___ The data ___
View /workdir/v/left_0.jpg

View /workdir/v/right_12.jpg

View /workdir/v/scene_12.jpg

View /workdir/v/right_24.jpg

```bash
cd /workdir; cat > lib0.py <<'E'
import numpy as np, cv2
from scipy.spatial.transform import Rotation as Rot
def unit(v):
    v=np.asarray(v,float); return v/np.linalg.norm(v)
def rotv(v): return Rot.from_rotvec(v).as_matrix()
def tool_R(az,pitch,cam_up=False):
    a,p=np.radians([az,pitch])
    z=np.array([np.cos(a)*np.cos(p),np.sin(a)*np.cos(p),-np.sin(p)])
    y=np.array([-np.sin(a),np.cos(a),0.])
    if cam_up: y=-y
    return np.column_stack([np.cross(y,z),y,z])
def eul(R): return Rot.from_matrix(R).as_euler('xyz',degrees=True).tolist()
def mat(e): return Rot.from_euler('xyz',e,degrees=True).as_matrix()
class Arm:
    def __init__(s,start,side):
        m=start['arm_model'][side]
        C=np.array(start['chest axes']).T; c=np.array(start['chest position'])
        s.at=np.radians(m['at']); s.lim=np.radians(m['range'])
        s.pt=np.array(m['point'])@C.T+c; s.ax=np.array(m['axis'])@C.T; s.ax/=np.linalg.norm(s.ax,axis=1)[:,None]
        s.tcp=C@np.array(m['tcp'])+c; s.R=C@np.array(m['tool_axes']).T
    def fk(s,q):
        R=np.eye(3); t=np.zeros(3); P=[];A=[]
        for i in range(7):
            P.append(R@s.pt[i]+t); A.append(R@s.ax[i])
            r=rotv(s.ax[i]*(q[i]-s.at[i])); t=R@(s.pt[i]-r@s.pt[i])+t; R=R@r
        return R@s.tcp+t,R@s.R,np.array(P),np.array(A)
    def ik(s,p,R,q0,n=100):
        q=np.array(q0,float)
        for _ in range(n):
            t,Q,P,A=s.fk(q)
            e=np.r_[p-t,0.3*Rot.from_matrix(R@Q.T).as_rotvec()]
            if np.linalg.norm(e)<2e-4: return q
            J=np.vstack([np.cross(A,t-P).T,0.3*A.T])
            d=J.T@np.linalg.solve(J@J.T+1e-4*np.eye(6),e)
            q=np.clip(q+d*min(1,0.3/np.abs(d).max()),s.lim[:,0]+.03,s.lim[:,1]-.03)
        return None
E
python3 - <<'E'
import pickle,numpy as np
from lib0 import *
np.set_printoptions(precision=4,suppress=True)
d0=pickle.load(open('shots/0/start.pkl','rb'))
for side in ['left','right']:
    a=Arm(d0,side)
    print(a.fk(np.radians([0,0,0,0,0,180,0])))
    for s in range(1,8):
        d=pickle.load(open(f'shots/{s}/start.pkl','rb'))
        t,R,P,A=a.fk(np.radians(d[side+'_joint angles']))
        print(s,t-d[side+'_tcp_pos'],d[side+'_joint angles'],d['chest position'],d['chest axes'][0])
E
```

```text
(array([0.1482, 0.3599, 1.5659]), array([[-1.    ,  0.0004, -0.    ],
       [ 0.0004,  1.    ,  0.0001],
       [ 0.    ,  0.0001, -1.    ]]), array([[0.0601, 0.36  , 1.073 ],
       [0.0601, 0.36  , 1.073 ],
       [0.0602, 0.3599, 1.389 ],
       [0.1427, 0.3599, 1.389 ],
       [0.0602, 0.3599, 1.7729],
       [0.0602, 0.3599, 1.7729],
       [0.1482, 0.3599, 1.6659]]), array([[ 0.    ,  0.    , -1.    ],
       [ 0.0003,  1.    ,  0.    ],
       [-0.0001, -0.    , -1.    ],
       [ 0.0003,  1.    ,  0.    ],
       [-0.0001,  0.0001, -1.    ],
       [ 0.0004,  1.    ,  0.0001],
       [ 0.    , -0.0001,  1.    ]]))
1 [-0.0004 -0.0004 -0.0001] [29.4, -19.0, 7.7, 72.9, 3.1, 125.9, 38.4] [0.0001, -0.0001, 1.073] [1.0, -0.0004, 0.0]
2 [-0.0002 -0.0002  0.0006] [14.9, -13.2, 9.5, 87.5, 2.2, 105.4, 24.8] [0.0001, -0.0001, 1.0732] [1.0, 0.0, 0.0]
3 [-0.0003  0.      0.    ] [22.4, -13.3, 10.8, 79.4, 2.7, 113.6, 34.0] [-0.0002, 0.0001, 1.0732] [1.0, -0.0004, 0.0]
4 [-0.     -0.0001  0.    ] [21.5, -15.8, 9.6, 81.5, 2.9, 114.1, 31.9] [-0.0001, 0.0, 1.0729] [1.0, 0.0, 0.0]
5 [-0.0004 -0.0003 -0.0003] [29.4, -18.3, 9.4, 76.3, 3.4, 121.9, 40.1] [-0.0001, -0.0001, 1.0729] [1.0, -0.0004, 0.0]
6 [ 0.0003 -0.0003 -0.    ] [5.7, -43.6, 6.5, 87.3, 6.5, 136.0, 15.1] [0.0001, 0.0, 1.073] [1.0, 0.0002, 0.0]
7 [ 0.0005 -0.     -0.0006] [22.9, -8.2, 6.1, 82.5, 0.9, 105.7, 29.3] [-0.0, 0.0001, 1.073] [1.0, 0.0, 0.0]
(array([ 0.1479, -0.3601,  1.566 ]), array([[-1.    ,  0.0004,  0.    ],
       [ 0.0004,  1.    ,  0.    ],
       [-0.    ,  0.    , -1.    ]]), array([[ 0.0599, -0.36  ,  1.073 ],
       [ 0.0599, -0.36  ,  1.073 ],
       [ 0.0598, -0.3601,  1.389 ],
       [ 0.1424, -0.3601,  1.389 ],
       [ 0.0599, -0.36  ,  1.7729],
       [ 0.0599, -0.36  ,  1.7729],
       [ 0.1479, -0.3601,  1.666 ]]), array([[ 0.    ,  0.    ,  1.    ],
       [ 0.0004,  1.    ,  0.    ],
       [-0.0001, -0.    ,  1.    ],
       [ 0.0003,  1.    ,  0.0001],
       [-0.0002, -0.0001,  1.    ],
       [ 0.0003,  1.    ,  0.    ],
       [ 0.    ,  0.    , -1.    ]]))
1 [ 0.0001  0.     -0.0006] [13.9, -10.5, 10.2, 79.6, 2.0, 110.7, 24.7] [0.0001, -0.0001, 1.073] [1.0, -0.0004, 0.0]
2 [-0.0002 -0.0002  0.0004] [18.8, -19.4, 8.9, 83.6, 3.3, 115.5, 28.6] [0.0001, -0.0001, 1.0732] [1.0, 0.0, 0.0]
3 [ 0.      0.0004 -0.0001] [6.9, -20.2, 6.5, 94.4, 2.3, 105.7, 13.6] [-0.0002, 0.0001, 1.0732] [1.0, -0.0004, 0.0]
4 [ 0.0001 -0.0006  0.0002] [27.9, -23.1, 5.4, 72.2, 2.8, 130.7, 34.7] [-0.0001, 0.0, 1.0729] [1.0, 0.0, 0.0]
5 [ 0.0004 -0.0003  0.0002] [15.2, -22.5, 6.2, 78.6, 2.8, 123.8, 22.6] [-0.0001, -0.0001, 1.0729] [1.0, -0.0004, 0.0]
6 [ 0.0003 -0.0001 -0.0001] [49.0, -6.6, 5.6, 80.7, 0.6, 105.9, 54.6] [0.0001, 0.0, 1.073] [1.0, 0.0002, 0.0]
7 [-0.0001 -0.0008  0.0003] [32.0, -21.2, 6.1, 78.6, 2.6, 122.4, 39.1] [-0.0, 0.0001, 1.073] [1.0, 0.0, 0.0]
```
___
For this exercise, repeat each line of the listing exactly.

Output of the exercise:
View /workdir/v/left_0.jpg

View /workdir/v/right_12.jpg

View /workdir/v/scene_12.jpg

View /workdir/v/right_24.jpg

```bash
cd /workdir; cat > lib0.py <<'E'
import numpy as np, cv2
from scipy.spatial.transform import Rotation as Rot
def unit(v):
    v=np.asarray(v,float); return v/np.linalg.norm(v)
def rotv(v): return Rot.from_rotvec(v).as_matrix()
def tool_R(az,pitch,cam_up=False):
    a,p=np.radians([az,pitch])
    z=np.array([np.cos(a)*np.cos(p),np.sin(a)*np.cos(p),-np.sin(p)])
    y=np.array([-np.sin(a),np.cos(a),0.])
    if cam_up: y=-y
    return np.column_stack([np.cross(y,z),y,z])
def eul(R): return Rot.from_matrix(R).as_euler('xyz',degrees=True).tolist()
def mat(e): return Rot.from_euler('xyz',e,degrees=True).as_matrix()
class Arm:
    def __init__(s,start,side):
        m=start['arm_model'][side]
        C=np.array(start['chest axes']).T; c=np.array(start['chest position'])
        s.at=np.radians(m['at']); s.lim=np.radians(m['range'])
        s.pt=np.array(m['point'])@C.T+c; s.ax=np.array(m['axis'])@C.T; s.ax/=np.linalg.norm(s.ax,axis=1)[:,None]
        s.tcp=C@np.array(m['tcp'])+c; s.R=C@np.array(m['tool_axes']).T
    def fk(s,q):
        R=np.eye(3); t=np.zeros(3); P=[];A=[]
        for i in range(7):
            P.append(R@s.pt[i]+t); A.append(R@s.ax[i])
            r=rotv(s.ax[i]*(q[i]-s.at[i])); t=R@(s.pt[i]-r@s.pt[i])+t; R=R@r
        return R@s.tcp+t,R@s.R,np.array(P),np.array(A)
    def ik(s,p,R,q0,n=100):
        q=np.array(q0,float)
        for _ in range(n):
            t,Q,P,A=s.fk(q)
            e=np.r_[p-t,0.3*Rot.from_matrix(R@Q.T).as_rotvec()]
            if np.linalg.norm(e)<2e-4: return q
            J=np.vstack([np.cross(A,t-P).T,0.3*A.T])
            d=J.T@np.linalg.solve(J@J.T+1e-4*np.eye(6),e)
            q=np.clip(q+d*min(1,0.3/np.abs(d).max()),s.lim[:,0]+.03,s.lim[:,1]-.03)
        return None
E
python3 - <<'E'
import pickle,numpy as np
from lib0 import *
np.set_printoptions(precision=4,suppress=True)
d0=pickle.load(open('shots/0/start.pkl','rb'))
for side in ['left','right']:
    a=Arm(d0,side)
    print(a.fk(np.radians([0,0,0,0,0,180,0])))
    for s in range(1,8):
        d=pickle.load(open(f'shots/{s}/start.pkl','rb'))
        t,R,P,A=a.fk(np.radians(d[side+'_joint angles']))
        print(s,t-d[side+'_tcp_pos'],d[side+'_joint angles'],d['chest position'],d['chest axes'][0])
E
```

```text
(array([0.1482, 0.3599, 1.5659]), array([[-1.    ,  0.0004, -0.    ],
       [ 0.0004,  1.    ,  0.0001],
       [ 0.    ,  0.0001, -1.    ]]), array([[0.0601, 0.36  , 1.073 ],
       [0.0601, 0.36  , 1.073 ],
       [0.0602, 0.3599, 1.389 ],
       [0.1427, 0.3599, 1.389 ],
       [0.0602, 0.3599, 1.7729],
       [0.0602, 0.3599, 1.7729],
       [0.1482, 0.3599, 1.6659]]), array([[ 0.    ,  0.    , -1.    ],
       [ 0.0003,  1.    ,  0.    ],
       [-0.0001, -0.    , -1.    ],
       [ 0.0003,  1.    ,  0.    ],
       [-0.0001,  0.0001, -1.    ],
       [ 0.0004,  1.    ,  0.0001],
       [ 0.    , -0.0001,  1.    ]]))
1 [-0.0004 -0.0004 -0.0001] [29.4, -19.0, 7.7, 72.9, 3.1, 125.9, 38.4] [0.0001, -0.0001, 1.073] [1.0, -0.0004, 0.0]
2 [-0.0002 -0.0002  0.0006] [14.9, -13.2, 9.5, 87.5, 2.2, 105.4, 24.8] [0.0001, -0.0001, 1.0732] [1.0, 0.0, 0.0]
3 [-0.0003  0.      0.    ] [22.4, -13.3, 10.8, 79.4, 2.7, 113.6, 34.0] [-0.0002, 0.0001, 1.0732] [1.0, -0.0004, 0.0]
4 [-0.     -0.0001  0.    ] [21.5, -15.8, 9.6, 81.5, 2.9, 114.1, 31.9] [-0.0001, 0.0, 1.0729] [1.0, 0.0, 0.0]
5 [-0.0004 -0.0003 -0.0003] [29.4, -18.3, 9.4, 76.3, 3.4, 121.9, 40.1] [-0.0001, -0.0001, 1.0729] [1.0, -0.0004, 0.0]
6 [ 0.0003 -0.0003 -0.    ] [5.7, -43.6, 6.5, 87.3, 6.5, 136.0, 15.1] [0.0001, 0.0, 1.073] [1.0, 0.0002, 0.0]
7 [ 0.0005 -0.     -0.0006] [22.9, -8.2, 6.1, 82.5, 0.9, 105.7, 29.3] [-0.0, 0.0001, 1.073] [1.0, 0.0, 0.0]
(array([ 0.1479, -0.3601,  1.566 ]), array([[-1.    ,  0.0004,  0.    ],
       [ 0.0004,  1.    ,  0.    ],
       [-0.    ,  0.    , -1.    ]]), array([[ 0.0599, -0.36  ,  1.073 ],
       [ 0.0599, -0.36  ,  1.073 ],
       [ 0.0598, -0.3601,  1.389 ],
       [ 0.1424, -0.3601,  1.389 ],
       [ 0.0599, -0.36  ,  1.7729],
       [ 0.0599, -0.36  ,  1.7729],
       [ 0.1479, -0.3601,  1.666 ]]), array([[ 0.    ,  0.    ,  1.    ],
       [ 0.0004,  1.    ,  0.    ],
       [-0.0001, -0.    ,  1.    ],
       [ 0.0003,  1.    ,  0.0001],
       [-0.0002, -0.0001,  1.    ],
       [ 0.0003,  1.    ,  0.    ],
       [ 0.    ,  0.    , -1.    ]]))
1 [ 0.0001  0.     -0.0006] [13.9, -10.5, 10.2, 79.6, 2.0, 110.7, 24.7] [0.0001, -0.0001, 1.073] [1.0, -0.0004, 0.0]
2 [-0.0002 -0.0002  0.0004] [18.8, -19.4, 8.9, 83.6, 3.3, 115.5, 28.6] [0.0001, -0.0001, 1.0732] [1.0, 0.0, 0.0]
3 [ 0.      0.0004 -0.0001] [6.9, -20.2, 6.5, 94.4, 2.3, 105.7, 13.6] [-0.0002, 0.0001, 1.0732] [1.0, -0.0004, 0.0]
4 [ 0.0001 -0.0006  0.0002] [27.9, -23.1, 5.4, 72.2, 2.8, 130.7, 34.7] [-0.0001, 0.0, 1.0729] [1.0, 0.0, 0.0]
5 [ 0.0004 -0.0003  0.0002] [15.2, -22.5, 6.2, 78.6, 2.8, 123.8, 22.6] [-0.0001, -0.0001, 1.0729] [1.0, -0.0004, 0.0]
6 [ 0.0003 -0.0001 -0.0001] [49.0, -6.6, 5.6, 80.7, 0.6, 105.9, 54.6] [0.0001, 0.0, 1.073] [1.0, 0.0002, 0.0]
7 [-0.0001 -0.0008  0.0003] [32.0, -21.2, 6.1, 78.6, 2.6, 122.4, 39.1] [-0.0, 0.0001, 1.073] [1.0, 0.0, 0.0]
```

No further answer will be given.